Andrew: You saw a lot of companies in this space, if they weren’t already based in Germany, or in Europe, actually pulled themselves out of Europe, because it just became too difficult to work around. And you saw some companies completely deprive Europe, only focus on the US. And now it’s “Oh, we have only CCPA.” So I think you have to be aware of it. You need to take the steps accordingly. But again, instead of just getting every single person’s data right upfront because you have slipped it into your T&C somewhere, and they don’t really know if you are able to get that opt-in, you have free access to use that data and you should. Are the available user profiles going to be much lower? Sure. But again, the company that finds that value prop, and is able to make that clear to someone is the one who’s going to succeed.
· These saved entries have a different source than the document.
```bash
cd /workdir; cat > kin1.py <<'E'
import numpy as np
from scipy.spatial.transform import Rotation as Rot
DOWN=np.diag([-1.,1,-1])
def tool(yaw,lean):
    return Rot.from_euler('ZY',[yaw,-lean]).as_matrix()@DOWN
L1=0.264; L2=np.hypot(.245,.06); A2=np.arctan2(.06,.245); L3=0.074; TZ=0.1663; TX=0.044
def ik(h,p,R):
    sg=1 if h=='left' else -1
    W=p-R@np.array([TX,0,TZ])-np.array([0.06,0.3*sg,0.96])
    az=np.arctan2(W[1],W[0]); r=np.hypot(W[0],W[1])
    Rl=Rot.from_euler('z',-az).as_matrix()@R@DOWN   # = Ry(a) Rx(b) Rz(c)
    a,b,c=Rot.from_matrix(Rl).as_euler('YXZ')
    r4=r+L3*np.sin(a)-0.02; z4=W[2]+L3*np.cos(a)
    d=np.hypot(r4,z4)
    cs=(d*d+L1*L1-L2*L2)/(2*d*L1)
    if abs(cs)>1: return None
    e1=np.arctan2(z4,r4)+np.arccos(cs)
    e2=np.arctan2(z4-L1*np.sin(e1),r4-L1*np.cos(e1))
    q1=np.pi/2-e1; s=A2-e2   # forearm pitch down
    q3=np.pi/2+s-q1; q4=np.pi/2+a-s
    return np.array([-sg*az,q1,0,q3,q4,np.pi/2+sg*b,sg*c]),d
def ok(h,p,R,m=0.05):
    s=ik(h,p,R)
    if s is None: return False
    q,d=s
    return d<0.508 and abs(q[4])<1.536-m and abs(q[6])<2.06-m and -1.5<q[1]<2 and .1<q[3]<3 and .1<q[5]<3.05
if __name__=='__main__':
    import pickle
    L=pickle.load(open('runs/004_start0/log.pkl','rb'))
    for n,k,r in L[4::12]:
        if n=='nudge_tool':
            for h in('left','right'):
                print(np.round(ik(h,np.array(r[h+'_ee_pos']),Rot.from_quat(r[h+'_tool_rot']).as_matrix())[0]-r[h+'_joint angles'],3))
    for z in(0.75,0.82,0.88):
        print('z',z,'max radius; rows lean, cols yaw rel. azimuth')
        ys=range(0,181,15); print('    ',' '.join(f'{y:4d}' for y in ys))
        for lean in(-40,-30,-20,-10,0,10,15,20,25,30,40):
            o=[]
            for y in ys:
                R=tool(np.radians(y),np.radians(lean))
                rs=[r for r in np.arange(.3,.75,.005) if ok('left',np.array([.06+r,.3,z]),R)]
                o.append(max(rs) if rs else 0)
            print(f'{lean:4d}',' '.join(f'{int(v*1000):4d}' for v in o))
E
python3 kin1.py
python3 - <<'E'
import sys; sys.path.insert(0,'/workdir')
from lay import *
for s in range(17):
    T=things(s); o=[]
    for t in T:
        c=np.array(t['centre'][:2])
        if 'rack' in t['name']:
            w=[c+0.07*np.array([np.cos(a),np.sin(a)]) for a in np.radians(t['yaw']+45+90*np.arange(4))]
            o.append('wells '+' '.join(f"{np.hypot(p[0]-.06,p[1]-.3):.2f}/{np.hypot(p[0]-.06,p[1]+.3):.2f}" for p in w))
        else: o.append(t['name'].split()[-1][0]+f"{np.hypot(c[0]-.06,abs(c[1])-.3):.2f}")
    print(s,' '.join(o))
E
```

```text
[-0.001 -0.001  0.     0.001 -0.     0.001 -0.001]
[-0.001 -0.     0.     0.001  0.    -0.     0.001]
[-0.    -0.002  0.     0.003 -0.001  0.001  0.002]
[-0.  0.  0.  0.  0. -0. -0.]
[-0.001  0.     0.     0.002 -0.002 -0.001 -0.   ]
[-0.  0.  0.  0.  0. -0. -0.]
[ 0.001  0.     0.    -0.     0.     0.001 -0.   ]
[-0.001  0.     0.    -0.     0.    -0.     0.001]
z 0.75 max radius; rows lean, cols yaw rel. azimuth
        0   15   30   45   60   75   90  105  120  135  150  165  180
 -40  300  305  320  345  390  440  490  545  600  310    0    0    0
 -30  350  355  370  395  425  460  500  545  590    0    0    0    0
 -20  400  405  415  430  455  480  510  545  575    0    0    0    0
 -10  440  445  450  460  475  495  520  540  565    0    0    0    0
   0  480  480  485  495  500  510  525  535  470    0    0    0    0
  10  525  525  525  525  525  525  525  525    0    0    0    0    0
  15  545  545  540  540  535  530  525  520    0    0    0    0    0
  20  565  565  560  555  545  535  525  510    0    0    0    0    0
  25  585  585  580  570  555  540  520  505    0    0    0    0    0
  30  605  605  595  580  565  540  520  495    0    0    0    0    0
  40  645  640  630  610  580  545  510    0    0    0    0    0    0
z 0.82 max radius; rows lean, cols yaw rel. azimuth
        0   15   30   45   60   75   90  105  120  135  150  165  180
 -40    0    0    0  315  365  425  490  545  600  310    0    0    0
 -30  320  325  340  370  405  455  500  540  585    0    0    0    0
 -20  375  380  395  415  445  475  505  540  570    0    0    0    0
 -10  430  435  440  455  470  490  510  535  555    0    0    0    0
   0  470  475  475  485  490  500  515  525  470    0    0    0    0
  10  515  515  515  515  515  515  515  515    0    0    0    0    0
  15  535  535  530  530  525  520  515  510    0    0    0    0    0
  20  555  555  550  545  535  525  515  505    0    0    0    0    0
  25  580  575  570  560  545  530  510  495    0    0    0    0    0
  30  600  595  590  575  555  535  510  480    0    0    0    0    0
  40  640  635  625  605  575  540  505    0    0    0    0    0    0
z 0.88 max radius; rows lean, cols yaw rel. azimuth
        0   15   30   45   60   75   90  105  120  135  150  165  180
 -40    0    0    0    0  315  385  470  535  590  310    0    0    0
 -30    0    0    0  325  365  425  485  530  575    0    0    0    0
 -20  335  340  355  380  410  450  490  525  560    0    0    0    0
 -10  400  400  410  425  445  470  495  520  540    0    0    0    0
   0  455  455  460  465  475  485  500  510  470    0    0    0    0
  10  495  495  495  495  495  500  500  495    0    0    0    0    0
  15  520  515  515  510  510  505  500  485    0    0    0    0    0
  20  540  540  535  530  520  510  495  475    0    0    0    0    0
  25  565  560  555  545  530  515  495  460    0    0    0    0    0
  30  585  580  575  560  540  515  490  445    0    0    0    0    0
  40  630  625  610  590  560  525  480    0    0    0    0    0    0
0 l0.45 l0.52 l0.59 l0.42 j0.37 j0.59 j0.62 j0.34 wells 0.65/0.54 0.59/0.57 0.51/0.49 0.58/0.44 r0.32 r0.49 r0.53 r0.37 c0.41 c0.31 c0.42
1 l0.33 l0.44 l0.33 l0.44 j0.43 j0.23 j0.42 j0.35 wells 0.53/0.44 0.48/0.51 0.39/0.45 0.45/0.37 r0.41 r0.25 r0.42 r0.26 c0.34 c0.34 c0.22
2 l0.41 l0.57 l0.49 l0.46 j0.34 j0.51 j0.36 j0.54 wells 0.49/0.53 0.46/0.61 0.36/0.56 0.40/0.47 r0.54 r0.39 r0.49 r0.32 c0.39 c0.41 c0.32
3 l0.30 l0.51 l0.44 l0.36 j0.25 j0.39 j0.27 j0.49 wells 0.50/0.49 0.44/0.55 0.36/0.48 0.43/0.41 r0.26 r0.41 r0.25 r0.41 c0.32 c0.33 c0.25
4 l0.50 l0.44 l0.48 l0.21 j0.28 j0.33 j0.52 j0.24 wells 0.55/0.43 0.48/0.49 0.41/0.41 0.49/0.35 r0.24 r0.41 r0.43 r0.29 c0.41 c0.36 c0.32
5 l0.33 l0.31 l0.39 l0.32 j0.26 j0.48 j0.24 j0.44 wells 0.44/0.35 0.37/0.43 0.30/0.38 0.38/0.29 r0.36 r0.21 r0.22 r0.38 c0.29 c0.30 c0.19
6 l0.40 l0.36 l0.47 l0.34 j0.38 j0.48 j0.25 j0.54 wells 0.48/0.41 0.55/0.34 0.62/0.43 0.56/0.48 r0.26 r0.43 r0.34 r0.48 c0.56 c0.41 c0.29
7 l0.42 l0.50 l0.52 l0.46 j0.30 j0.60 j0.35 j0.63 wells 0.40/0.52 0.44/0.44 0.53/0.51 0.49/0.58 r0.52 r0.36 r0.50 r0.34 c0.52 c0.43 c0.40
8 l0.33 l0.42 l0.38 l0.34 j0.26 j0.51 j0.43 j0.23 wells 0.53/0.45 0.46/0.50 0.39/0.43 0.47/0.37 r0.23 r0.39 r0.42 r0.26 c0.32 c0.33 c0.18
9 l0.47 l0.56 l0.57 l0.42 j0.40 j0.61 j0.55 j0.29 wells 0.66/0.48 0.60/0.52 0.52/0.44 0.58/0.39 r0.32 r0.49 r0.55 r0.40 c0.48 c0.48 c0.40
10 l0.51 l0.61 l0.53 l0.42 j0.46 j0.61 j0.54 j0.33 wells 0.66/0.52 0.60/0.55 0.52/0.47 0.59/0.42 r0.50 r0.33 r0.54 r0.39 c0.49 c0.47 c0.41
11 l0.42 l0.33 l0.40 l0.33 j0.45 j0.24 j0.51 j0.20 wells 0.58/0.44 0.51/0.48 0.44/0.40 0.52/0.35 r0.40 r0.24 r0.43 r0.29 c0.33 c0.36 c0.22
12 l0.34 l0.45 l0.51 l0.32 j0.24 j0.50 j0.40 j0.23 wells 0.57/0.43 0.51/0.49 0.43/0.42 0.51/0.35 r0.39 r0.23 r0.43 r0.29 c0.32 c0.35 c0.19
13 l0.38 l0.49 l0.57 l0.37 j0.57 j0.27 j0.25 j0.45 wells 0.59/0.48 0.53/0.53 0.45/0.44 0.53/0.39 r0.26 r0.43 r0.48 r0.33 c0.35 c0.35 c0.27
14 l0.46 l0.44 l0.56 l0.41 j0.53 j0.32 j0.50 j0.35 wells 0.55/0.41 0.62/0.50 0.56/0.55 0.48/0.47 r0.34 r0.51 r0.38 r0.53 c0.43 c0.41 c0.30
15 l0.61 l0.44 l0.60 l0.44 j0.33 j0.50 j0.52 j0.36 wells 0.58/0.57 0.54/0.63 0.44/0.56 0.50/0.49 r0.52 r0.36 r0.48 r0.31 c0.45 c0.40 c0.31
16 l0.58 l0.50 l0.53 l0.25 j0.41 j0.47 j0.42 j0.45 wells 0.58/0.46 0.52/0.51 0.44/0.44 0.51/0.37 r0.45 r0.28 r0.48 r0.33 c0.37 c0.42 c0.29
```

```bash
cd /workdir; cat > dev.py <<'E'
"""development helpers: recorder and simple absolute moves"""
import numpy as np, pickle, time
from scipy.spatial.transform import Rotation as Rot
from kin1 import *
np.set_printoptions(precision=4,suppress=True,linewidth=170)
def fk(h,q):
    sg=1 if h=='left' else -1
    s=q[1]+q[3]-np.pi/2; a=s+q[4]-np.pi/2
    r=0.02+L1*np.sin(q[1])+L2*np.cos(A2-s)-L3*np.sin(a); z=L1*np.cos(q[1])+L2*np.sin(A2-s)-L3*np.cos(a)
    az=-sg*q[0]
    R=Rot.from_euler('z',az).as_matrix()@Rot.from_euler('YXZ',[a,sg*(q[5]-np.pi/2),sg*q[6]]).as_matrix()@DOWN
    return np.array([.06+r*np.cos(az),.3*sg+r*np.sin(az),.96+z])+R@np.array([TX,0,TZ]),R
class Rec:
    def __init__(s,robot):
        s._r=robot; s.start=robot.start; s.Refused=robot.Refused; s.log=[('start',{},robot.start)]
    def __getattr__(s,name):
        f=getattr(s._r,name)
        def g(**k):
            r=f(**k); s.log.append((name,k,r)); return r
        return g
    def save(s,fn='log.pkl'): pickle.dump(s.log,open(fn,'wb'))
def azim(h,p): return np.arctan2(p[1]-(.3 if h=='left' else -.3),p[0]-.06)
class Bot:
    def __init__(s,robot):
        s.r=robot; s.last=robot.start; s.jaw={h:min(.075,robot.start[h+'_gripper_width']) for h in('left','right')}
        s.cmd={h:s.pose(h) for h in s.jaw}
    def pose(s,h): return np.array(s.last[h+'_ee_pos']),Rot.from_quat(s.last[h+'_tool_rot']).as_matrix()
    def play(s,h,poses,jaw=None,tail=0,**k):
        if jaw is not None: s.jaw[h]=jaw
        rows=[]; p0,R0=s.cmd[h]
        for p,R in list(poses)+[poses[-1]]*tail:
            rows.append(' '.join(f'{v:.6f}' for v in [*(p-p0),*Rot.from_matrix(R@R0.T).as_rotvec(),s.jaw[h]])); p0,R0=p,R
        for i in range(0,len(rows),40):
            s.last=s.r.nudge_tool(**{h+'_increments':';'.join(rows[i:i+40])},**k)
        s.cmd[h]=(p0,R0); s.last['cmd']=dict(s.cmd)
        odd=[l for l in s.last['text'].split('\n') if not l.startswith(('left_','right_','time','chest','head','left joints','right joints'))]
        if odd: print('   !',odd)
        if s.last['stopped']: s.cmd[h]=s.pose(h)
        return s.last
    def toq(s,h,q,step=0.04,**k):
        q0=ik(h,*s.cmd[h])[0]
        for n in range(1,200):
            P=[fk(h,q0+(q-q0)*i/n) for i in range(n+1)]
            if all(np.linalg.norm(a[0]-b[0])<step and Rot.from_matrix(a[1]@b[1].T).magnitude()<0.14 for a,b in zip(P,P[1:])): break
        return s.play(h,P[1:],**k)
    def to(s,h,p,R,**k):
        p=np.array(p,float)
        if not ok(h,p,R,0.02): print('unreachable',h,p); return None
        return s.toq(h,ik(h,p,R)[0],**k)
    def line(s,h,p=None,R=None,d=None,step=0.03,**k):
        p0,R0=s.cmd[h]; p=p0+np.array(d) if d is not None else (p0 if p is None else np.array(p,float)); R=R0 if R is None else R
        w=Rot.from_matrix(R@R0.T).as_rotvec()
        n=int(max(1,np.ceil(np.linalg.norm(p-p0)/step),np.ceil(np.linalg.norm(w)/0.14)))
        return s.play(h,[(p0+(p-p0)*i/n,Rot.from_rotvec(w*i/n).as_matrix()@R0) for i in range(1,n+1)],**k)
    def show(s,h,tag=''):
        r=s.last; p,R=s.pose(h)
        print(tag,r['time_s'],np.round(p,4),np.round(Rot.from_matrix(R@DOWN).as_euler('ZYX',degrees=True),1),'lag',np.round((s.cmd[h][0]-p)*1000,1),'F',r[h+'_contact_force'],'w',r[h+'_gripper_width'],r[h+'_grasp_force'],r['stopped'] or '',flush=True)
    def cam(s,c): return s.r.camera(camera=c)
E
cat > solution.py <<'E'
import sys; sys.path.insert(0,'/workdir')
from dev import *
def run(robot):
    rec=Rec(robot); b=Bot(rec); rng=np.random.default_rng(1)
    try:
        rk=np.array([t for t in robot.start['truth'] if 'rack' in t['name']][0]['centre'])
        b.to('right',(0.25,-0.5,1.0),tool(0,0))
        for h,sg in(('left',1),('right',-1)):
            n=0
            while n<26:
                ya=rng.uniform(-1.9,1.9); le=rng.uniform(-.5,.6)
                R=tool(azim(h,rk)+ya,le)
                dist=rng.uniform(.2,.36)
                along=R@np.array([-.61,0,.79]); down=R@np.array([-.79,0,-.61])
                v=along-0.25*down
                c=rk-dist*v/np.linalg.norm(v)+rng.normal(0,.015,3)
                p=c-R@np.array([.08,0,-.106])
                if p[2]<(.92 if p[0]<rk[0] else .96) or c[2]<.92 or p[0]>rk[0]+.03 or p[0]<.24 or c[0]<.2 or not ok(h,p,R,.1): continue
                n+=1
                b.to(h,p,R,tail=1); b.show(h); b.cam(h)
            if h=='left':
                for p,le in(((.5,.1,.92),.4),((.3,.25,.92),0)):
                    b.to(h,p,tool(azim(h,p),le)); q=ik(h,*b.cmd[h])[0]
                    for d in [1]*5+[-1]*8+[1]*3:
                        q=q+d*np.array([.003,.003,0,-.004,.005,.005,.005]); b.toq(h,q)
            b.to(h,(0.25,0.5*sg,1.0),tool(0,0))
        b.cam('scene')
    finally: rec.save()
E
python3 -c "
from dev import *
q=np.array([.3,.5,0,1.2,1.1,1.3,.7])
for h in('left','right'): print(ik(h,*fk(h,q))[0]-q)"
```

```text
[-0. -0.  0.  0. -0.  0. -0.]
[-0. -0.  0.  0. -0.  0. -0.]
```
Andrew: So again, the example I used when I was on stage a few years ago was, if Macy’s shows me ads for cooking items, I’m probably not going to be that excited about it. But if they say, “Hey, if you let us track your data, every time you go into a store, I’m going to give you 15 to 20% off your sneaker purchase.” That’s a pretty worthwhile value proposition.
Louis: Andrew says yes.
Andrew: Right. We have all this data on people. Why not find a way to combine that customer profile with also a value prop for them to, in exchange, give you the data. I think that you’ve had GDPR around for a while. Mobile advertising still exists, even though it was supposed to be the death knell, still exists in Europe. It’s the same things rolling out now in the US, it’s still going to exist. I think the simple fact of the matter is, advertising is not going anywhere. So there will be ways to work around it. It’s, what do you have available? Maybe you need to do more extrapolation; maybe you only have 10% of the available profiles, so you need to do some extrapolation around that to create better audiences for yourself to target. But I don’t see it just shutting down everything that’s going on. People are just going to have to get more creative.
Louis: So, Andrew, thank you very much for taking the time to be here with us on, The Appy Hour. But since it is The Appy Hour, let’s just ask you one final question. What, at the end of the day, is your go-to drink?
Andrew: That depends very much on a day. If it’s a very positive day, then I’m going to go Paloma. I’m a huge Paloma fan. It’s a nice tequila, good grapefruit, hopefully fresh grapefruit, some sparkling water, lime. And if you can, salt the rim, but at least throw a dash of salt in there because salt in the grapefruit. Yes. I’ll pay that up. It really brings out the flavor of the grapefruit, with the salt. So that’s on a really good day. On the little tougher days, it’ll be a nice Anejo tequila on the rocks, all by itself, slow sipper, and just enjoy the flavors.
Louis: All right. If you see Andrew with a drink in his hand, you know what kind of day he’s having.
Andrew: If it’s colorful, come to say, “Hey.” If it’s not…
Kali: Salt or no salt. You’ll just know.
Louis: All right, Andrew, thank you very much. And where can people get in touch with you if they want to learn more about your sneaker collection?
Andrew: You want to learn more about sneakers or anything about me, just go to my LinkedIn.
Louis: Thank you very much.
Andrew: Thank you for having me, guys.